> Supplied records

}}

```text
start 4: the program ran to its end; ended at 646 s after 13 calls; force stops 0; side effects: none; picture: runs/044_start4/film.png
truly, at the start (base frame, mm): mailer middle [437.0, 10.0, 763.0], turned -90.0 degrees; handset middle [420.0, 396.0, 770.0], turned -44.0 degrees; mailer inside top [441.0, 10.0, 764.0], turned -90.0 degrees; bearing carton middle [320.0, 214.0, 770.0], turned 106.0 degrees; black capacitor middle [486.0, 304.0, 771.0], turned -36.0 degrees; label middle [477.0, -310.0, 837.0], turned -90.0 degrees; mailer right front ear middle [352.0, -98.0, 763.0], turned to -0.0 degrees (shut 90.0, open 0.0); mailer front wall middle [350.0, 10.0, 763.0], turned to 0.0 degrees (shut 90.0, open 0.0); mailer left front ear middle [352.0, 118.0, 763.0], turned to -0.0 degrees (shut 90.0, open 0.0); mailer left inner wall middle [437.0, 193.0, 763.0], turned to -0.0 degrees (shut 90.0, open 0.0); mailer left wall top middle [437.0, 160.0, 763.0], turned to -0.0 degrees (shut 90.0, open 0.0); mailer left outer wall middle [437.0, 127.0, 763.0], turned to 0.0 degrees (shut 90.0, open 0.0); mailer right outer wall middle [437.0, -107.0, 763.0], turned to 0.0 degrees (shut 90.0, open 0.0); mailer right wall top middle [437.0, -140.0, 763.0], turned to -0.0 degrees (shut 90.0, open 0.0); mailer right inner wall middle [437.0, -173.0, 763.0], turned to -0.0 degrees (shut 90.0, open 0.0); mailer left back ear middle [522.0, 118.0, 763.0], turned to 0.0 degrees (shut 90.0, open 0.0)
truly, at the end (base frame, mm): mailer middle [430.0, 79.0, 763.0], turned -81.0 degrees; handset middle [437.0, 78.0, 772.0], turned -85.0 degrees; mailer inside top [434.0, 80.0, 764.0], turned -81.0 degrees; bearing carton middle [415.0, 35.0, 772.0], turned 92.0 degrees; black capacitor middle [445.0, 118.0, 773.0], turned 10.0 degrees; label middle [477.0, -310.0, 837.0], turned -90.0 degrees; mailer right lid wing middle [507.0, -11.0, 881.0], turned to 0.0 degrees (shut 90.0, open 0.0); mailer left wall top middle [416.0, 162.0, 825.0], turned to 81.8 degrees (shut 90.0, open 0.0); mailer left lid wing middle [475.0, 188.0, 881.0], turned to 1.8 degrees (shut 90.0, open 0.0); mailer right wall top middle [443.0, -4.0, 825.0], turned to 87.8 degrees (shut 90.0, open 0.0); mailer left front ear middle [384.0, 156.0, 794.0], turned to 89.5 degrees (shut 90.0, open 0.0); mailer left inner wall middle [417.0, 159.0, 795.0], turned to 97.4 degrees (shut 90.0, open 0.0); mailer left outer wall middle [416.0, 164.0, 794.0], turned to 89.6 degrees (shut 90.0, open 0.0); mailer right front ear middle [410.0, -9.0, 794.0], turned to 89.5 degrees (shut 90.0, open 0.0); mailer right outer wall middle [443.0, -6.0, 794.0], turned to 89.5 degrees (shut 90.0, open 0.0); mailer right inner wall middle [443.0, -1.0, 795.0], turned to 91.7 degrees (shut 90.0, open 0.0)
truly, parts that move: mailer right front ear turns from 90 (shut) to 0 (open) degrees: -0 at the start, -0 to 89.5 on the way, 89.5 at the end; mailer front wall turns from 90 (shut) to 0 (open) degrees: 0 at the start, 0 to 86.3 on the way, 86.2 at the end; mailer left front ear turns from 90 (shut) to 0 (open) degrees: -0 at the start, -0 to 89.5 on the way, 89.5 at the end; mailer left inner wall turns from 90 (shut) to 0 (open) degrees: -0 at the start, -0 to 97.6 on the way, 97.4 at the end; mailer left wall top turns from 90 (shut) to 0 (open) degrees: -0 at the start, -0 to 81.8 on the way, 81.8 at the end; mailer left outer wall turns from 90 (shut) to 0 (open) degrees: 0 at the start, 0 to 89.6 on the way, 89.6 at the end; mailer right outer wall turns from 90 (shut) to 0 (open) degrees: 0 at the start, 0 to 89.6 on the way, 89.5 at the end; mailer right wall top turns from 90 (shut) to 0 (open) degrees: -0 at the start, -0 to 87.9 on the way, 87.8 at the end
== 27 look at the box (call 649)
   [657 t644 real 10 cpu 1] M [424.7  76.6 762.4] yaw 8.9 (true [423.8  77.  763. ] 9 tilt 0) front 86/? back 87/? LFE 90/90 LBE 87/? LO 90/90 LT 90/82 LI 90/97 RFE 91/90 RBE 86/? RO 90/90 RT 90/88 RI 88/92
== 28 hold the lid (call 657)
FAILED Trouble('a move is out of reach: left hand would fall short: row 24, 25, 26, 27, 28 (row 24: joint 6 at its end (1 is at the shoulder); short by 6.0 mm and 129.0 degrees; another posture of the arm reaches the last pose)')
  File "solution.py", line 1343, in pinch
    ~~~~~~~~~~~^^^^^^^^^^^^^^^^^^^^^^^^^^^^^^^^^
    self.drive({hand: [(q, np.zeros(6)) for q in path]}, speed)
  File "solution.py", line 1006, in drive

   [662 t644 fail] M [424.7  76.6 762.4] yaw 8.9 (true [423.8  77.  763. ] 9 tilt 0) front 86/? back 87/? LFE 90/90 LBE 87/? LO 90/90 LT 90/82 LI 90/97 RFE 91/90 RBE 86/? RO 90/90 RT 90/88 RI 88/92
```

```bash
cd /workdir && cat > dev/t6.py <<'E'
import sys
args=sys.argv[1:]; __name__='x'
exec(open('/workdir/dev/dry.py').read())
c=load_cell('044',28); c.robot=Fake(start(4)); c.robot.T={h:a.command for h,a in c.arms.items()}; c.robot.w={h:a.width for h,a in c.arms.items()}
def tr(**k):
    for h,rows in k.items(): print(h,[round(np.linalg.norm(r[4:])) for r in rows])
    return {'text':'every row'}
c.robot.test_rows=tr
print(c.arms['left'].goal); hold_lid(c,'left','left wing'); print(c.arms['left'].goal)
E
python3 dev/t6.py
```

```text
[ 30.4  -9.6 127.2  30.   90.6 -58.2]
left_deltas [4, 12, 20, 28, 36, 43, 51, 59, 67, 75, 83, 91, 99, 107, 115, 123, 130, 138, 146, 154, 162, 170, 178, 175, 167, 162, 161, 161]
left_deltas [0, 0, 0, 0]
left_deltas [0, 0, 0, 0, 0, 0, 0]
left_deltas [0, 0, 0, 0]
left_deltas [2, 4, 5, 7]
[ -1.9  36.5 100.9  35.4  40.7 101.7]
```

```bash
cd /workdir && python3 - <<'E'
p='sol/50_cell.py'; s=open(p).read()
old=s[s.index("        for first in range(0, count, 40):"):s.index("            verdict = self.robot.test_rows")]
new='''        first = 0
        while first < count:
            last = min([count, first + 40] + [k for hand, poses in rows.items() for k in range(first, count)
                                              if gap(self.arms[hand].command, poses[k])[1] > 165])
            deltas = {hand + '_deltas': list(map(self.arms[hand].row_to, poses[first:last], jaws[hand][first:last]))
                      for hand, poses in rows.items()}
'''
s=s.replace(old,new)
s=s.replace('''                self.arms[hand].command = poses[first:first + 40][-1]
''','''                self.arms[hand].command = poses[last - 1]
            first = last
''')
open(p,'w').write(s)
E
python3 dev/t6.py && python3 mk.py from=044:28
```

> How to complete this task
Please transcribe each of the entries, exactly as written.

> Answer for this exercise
}}

```text
start 4: the program ran to its end; ended at 646 s after 13 calls; force stops 0; side effects: none; picture: runs/044_start4/film.png
truly, at the start (base frame, mm): mailer middle [437.0, 10.0, 763.0], turned -90.0 degrees; handset middle [420.0, 396.0, 770.0], turned -44.0 degrees; mailer inside top [441.0, 10.0, 764.0], turned -90.0 degrees; bearing carton middle [320.0, 214.0, 770.0], turned 106.0 degrees; black capacitor middle [486.0, 304.0, 771.0], turned -36.0 degrees; label middle [477.0, -310.0, 837.0], turned -90.0 degrees; mailer right front ear middle [352.0, -98.0, 763.0], turned to -0.0 degrees (shut 90.0, open 0.0); mailer front wall middle [350.0, 10.0, 763.0], turned to 0.0 degrees (shut 90.0, open 0.0); mailer left front ear middle [352.0, 118.0, 763.0], turned to -0.0 degrees (shut 90.0, open 0.0); mailer left inner wall middle [437.0, 193.0, 763.0], turned to -0.0 degrees (shut 90.0, open 0.0); mailer left wall top middle [437.0, 160.0, 763.0], turned to -0.0 degrees (shut 90.0, open 0.0); mailer left outer wall middle [437.0, 127.0, 763.0], turned to 0.0 degrees (shut 90.0, open 0.0); mailer right outer wall middle [437.0, -107.0, 763.0], turned to 0.0 degrees (shut 90.0, open 0.0); mailer right wall top middle [437.0, -140.0, 763.0], turned to -0.0 degrees (shut 90.0, open 0.0); mailer right inner wall middle [437.0, -173.0, 763.0], turned to -0.0 degrees (shut 90.0, open 0.0); mailer left back ear middle [522.0, 118.0, 763.0], turned to 0.0 degrees (shut 90.0, open 0.0)
truly, at the end (base frame, mm): mailer middle [430.0, 79.0, 763.0], turned -81.0 degrees; handset middle [437.0, 78.0, 772.0], turned -85.0 degrees; mailer inside top [434.0, 80.0, 764.0], turned -81.0 degrees; bearing carton middle [415.0, 35.0, 772.0], turned 92.0 degrees; black capacitor middle [445.0, 118.0, 773.0], turned 10.0 degrees; label middle [477.0, -310.0, 837.0], turned -90.0 degrees; mailer right lid wing middle [507.0, -11.0, 881.0], turned to 0.0 degrees (shut 90.0, open 0.0); mailer left wall top middle [416.0, 162.0, 825.0], turned to 81.8 degrees (shut 90.0, open 0.0); mailer left lid wing middle [475.0, 188.0, 881.0], turned to 1.8 degrees (shut 90.0, open 0.0); mailer right wall top middle [443.0, -4.0, 825.0], turned to 87.8 degrees (shut 90.0, open 0.0); mailer left front ear middle [384.0, 156.0, 794.0], turned to 89.5 degrees (shut 90.0, open 0.0); mailer left inner wall middle [417.0, 159.0, 795.0], turned to 97.4 degrees (shut 90.0, open 0.0); mailer left outer wall middle [416.0, 164.0, 794.0], turned to 89.6 degrees (shut 90.0, open 0.0); mailer right front ear middle [410.0, -9.0, 794.0], turned to 89.5 degrees (shut 90.0, open 0.0); mailer right outer wall middle [443.0, -6.0, 794.0], turned to 89.5 degrees (shut 90.0, open 0.0); mailer right inner wall middle [443.0, -1.0, 795.0], turned to 91.7 degrees (shut 90.0, open 0.0)
truly, parts that move: mailer right front ear turns from 90 (shut) to 0 (open) degrees: -0 at the start, -0 to 89.5 on the way, 89.5 at the end; mailer front wall turns from 90 (shut) to 0 (open) degrees: 0 at the start, 0 to 86.3 on the way, 86.2 at the end; mailer left front ear turns from 90 (shut) to 0 (open) degrees: -0 at the start, -0 to 89.5 on the way, 89.5 at the end; mailer left inner wall turns from 90 (shut) to 0 (open) degrees: -0 at the start, -0 to 97.6 on the way, 97.4 at the end; mailer left wall top turns from 90 (shut) to 0 (open) degrees: -0 at the start, -0 to 81.8 on the way, 81.8 at the end; mailer left outer wall turns from 90 (shut) to 0 (open) degrees: 0 at the start, 0 to 89.6 on the way, 89.6 at the end; mailer right outer wall turns from 90 (shut) to 0 (open) degrees: 0 at the start, 0 to 89.6 on the way, 89.5 at the end; mailer right wall top turns from 90 (shut) to 0 (open) degrees: -0 at the start, -0 to 87.9 on the way, 87.8 at the end
== 27 look at the box (call 649)
   [657 t644 real 10 cpu 1] M [424.7  76.6 762.4] yaw 8.9 (true [423.8  77.  763. ] 9 tilt 0) front 86/? back 87/? LFE 90/90 LBE 87/? LO 90/90 LT 90/82 LI 90/97 RFE 91/90 RBE 86/? RO 90/90 RT 90/88 RI 88/92
== 28 hold the lid (call 657)
FAILED Trouble('a move is out of reach: left hand would fall short: row 24, 25, 26, 27, 28 (row 24: joint 6 at its end (1 is at the shoulder); short by 6.0 mm and 129.0 degrees; another posture of the arm reaches the last pose)')
  File "solution.py", line 1343, in pinch
    ~~~~~~~~~~~^^^^^^^^^^^^^^^^^^^^^^^^^^^^^^^^^
    self.drive({hand: [(q, np.zeros(6)) for q in path]}, speed)
  File "solution.py", line 1006, in drive

   [662 t644 fail] M [424.7  76.6 762.4] yaw 8.9 (true [423.8  77.  763. ] 9 tilt 0) front 86/? back 87/? LFE 90/90 LBE 87/? LO 90/90 LT 90/82 LI 90/97 RFE 91/90 RBE 86/? RO 90/90 RT 90/88 RI 88/92
```

```bash
cd /workdir && cat > dev/t6.py <<'E'
import sys
args=sys.argv[1:]; __name__='x'
exec(open('/workdir/dev/dry.py').read())
c=load_cell('044',28); c.robot=Fake(start(4)); c.robot.T={h:a.command for h,a in c.arms.items()}; c.robot.w={h:a.width for h,a in c.arms.items()}
def tr(**k):
    for h,rows in k.items(): print(h,[round(np.linalg.norm(r[4:])) for r in rows])
    return {'text':'every row'}
c.robot.test_rows=tr
print(c.arms['left'].goal); hold_lid(c,'left','left wing'); print(c.arms['left'].goal)
E
python3 dev/t6.py
```

```text
[ 30.4  -9.6 127.2  30.   90.6 -58.2]
left_deltas [4, 12, 20, 28, 36, 43, 51, 59, 67, 75, 83, 91, 99, 107, 115, 123, 130, 138, 146, 154, 162, 170, 178, 175, 167, 162, 161, 161]
left_deltas [0, 0, 0, 0]
left_deltas [0, 0, 0, 0, 0, 0, 0]
left_deltas [0, 0, 0, 0]
left_deltas [2, 4, 5, 7]
[ -1.9  36.5 100.9  35.4  40.7 101.7]
```

```bash
cd /workdir && python3 - <<'E'
p='sol/50_cell.py'; s=open(p).read()
old=s[s.index("        for first in range(0, count, 40):"):s.index("            verdict = self.robot.test_rows")]
new='''        first = 0
        while first < count:
            last = min([count, first + 40] + [k for hand, poses in rows.items() for k in range(first, count)
                                              if gap(self.arms[hand].command, poses[k])[1] > 165])
            deltas = {hand + '_deltas': list(map(self.arms[hand].row_to, poses[first:last], jaws[hand][first:last]))
                      for hand, poses in rows.items()}
'''
s=s.replace(old,new)
s=s.replace('''                self.arms[hand].command = poses[first:first + 40][-1]
''','''                self.arms[hand].command = poses[last - 1]
            first = last
''')
open(p,'w').write(s)
E
python3 dev/t6.py && python3 mk.py from=044:28
```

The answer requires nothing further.